Wednesday, May 20, 2009

Cleveland in 2047

One of the things I like best about my job is that often I'll stumble across old news articles about how Cleveland's renaissance is "right around the corner." (The oldest one I've seen is from the 1940s. What were they longing for then, the old canal days?)

Yesterday I found one from 1971. Without telling you anything about what it said, I'll posit this question: what do you expect Cleveland to look like in 38 years?

Discuss.

8 Comments:

Blogger CBG said...

Are you asking what the article proposed or what your readers think? I think the article probably mentioned flying cars and jet packs. This is similar to my vision of Cleveland in 2047, except my vision includes more zombies, feral cats and urban decay. Also I'm sure there will still be lots of people (and zombies) predicting that Cleveland's renaissance is coming soon while doing virtually nothing of substance to make it happen.

8:03 AM  
Blogger Christine said...

Right, sorry, that was unclear. 38 years from now, not from 1971.
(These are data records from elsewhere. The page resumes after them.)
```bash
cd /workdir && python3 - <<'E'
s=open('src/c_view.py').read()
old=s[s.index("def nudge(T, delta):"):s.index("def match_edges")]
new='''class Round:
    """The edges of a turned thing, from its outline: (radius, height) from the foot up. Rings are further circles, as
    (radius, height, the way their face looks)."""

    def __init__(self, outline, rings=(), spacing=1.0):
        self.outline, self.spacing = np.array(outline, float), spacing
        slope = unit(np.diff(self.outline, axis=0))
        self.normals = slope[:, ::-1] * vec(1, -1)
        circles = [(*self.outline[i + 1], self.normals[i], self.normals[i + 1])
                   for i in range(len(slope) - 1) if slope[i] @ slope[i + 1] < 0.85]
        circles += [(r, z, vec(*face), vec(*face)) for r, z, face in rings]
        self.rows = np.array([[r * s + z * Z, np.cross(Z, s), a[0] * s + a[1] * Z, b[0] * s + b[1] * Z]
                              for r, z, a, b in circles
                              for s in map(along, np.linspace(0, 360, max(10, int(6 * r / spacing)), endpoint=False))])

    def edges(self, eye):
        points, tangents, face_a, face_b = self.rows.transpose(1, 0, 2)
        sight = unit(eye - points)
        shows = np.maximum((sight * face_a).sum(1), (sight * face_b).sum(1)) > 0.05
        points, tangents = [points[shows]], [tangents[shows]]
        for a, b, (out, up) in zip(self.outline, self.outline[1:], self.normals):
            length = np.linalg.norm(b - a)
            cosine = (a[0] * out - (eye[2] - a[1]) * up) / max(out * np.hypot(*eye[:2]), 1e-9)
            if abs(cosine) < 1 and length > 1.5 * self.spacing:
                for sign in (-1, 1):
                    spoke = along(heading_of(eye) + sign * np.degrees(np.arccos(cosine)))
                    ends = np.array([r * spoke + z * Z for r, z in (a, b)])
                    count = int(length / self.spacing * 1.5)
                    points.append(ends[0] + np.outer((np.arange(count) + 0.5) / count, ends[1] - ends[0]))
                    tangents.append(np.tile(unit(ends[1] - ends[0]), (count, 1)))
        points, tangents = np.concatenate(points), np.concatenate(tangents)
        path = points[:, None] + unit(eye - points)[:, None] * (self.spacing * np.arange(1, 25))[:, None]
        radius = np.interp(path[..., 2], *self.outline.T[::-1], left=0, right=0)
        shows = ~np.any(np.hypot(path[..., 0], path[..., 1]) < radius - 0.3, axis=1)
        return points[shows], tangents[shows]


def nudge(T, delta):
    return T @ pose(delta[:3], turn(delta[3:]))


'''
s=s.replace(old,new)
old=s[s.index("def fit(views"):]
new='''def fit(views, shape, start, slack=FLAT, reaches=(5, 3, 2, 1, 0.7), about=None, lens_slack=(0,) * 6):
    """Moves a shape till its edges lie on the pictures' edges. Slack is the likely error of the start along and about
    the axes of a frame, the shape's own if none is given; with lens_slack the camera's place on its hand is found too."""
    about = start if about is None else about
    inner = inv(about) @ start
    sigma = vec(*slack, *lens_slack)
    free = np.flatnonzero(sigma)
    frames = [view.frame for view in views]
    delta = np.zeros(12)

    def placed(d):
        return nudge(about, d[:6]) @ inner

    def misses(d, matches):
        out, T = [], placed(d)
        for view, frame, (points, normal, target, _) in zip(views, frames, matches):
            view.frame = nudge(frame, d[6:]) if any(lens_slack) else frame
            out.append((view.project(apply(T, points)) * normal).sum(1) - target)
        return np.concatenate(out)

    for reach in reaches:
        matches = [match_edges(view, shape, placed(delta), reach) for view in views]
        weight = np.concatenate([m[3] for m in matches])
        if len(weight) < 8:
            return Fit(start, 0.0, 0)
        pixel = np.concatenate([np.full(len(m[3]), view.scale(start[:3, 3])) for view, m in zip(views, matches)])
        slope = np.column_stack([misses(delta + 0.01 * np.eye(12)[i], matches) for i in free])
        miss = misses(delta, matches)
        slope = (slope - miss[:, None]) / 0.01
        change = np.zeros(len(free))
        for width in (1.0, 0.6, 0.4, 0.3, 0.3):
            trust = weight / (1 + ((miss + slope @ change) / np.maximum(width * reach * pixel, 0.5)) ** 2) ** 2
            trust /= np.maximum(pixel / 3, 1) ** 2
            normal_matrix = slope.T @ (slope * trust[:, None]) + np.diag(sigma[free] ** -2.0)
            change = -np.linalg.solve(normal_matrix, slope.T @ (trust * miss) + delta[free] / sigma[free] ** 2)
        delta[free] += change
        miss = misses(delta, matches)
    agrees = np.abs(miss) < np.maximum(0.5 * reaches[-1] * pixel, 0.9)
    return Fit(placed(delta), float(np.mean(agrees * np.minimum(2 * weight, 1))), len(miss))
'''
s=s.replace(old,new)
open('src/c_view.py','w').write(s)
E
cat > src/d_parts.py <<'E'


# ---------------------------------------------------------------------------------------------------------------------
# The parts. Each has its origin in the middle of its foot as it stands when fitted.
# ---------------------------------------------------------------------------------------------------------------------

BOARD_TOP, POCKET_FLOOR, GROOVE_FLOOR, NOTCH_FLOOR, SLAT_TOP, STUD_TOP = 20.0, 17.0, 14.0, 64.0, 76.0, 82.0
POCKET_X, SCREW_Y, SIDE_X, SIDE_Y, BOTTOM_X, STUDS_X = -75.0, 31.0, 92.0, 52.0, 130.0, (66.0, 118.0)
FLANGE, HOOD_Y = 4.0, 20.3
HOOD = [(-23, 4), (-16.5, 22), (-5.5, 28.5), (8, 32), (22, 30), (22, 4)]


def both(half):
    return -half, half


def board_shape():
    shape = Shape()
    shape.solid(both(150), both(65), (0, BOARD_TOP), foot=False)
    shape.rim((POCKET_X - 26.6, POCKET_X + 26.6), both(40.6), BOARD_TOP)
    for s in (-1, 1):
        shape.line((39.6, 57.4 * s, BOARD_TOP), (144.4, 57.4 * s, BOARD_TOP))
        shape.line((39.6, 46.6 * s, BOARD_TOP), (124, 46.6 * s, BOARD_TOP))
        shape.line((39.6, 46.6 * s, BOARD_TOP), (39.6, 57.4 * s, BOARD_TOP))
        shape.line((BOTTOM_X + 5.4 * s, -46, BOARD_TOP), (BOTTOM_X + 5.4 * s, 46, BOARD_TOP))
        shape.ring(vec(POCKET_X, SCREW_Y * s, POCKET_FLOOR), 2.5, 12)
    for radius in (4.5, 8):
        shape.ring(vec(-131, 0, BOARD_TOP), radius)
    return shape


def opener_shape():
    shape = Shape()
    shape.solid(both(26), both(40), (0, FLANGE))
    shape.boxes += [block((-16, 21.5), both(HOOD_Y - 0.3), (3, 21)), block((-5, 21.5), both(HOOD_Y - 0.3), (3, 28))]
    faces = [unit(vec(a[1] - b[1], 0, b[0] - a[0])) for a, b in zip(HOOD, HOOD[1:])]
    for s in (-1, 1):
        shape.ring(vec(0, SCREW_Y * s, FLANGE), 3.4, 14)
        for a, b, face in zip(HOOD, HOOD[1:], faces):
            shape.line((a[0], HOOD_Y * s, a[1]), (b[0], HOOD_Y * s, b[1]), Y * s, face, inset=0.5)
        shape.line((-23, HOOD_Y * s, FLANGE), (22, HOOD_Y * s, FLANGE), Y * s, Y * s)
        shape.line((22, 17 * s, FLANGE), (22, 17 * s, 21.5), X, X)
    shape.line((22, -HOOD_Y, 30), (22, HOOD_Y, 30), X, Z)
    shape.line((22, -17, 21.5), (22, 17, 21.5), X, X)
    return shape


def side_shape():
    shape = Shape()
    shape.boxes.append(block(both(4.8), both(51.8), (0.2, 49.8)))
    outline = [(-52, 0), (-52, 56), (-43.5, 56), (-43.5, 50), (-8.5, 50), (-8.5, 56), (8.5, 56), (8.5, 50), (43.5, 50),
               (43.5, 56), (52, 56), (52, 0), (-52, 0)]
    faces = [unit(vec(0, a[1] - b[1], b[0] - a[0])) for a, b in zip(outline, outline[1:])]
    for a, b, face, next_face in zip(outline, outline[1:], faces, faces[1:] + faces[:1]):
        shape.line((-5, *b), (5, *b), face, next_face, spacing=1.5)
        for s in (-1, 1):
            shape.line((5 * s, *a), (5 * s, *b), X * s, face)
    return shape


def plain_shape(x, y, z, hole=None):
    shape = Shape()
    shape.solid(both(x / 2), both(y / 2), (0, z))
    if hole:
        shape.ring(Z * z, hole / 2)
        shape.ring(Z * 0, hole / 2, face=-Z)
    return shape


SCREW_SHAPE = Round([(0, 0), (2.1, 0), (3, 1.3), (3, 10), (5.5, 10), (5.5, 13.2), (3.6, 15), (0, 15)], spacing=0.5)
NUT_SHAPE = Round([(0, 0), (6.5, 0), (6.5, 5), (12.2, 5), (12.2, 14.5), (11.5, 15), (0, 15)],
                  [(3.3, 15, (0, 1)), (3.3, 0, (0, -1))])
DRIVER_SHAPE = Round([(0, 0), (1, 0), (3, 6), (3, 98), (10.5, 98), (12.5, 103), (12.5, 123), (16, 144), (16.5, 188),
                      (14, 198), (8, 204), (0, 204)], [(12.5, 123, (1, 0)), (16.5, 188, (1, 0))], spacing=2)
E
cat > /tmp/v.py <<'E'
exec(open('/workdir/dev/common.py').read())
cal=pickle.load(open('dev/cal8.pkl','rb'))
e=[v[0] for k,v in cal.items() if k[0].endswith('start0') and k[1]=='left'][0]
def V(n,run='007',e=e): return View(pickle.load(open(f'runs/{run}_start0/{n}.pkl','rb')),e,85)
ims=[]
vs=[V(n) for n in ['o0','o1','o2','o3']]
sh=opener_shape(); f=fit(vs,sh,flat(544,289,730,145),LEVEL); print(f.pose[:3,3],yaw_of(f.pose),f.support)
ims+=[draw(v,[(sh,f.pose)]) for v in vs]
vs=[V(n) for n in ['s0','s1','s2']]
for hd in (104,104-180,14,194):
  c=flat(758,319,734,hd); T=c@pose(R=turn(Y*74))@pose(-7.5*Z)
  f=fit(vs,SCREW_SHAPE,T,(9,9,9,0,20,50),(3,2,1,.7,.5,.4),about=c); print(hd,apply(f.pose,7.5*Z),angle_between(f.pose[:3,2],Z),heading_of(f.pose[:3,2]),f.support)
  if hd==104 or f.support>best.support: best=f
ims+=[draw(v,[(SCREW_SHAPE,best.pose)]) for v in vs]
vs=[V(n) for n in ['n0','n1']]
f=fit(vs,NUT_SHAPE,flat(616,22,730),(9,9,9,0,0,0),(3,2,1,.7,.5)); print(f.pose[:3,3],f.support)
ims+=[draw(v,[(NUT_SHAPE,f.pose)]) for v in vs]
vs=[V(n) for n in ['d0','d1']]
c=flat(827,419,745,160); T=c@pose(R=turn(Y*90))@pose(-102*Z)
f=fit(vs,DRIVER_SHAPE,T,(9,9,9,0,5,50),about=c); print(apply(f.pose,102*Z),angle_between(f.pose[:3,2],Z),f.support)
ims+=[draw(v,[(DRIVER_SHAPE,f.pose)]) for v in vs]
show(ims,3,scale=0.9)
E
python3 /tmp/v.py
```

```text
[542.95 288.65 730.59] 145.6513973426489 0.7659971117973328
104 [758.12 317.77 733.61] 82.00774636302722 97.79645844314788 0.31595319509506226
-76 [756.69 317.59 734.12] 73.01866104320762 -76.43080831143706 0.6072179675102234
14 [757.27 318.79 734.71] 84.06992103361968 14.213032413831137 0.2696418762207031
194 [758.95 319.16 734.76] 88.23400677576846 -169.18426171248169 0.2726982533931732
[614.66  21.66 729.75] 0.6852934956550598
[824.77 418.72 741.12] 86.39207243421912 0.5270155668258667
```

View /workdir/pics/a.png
I like the idea of zombies wearing jetpacks.

Also I would like to think that parts of the city will be in jungle-covered ruins, like Angkor Wat, so untouched that kids can actually go exploring in them. Like in the good old days, before everything was dangerous.

6:10 PM  
Blogger russ said...

More or less, I expect it to look like it does today, to be honest.

10:57 AM  
Blogger thatgirl said...

maybe a little bit more like Detroit, when we eventually end up with casinos that drive us further into the ground, and even more vacant homes... One of the things that struck me though, was that there are still people up there who have stayed and take pride in their city despite the odds.

I'm sorry, I know that sounds so pessimistic.

On the other hand, according to a friend of mine who majored in environmental studies, we're in a good place because we've got a source of fresh water, and she thinks that the southwest will eventually be unable to sustain itself...

9:13 AM  
Blogger Christine said...

Ha ha, thirsty Southwest.

But seriously, fresh water is an awfully good bargaining chip. If things got apocalypse bad and the country fractured into warring city states, I could see Cleveland rising to the level of bronze-age Mycenae, while the Southwest goes all Thundarr the Barbarian.

9:27 AM  
Blogger CBG said...

There are a lot of assholes in the southwest, though. I'm sure they'll move in and dupe us into giving us all our fresh water, something simple like "Hey look over there, it's Big Chuck and Little John. Zoink!"

10:21 AM  
Blogger Beanie said...

Funny you mention getting duped out of our water. My greatest fear is that the city will be enchanted by some charismatic (read: Hitler-like) business development savior who will tout selling off our fresh water as our economic rescue kit.

And then we really will have zombies with jet-packs.

12:04 PM  
Blogger CBG said...

I will welcome our zombie-jetpack-overlords, because really what else can you do?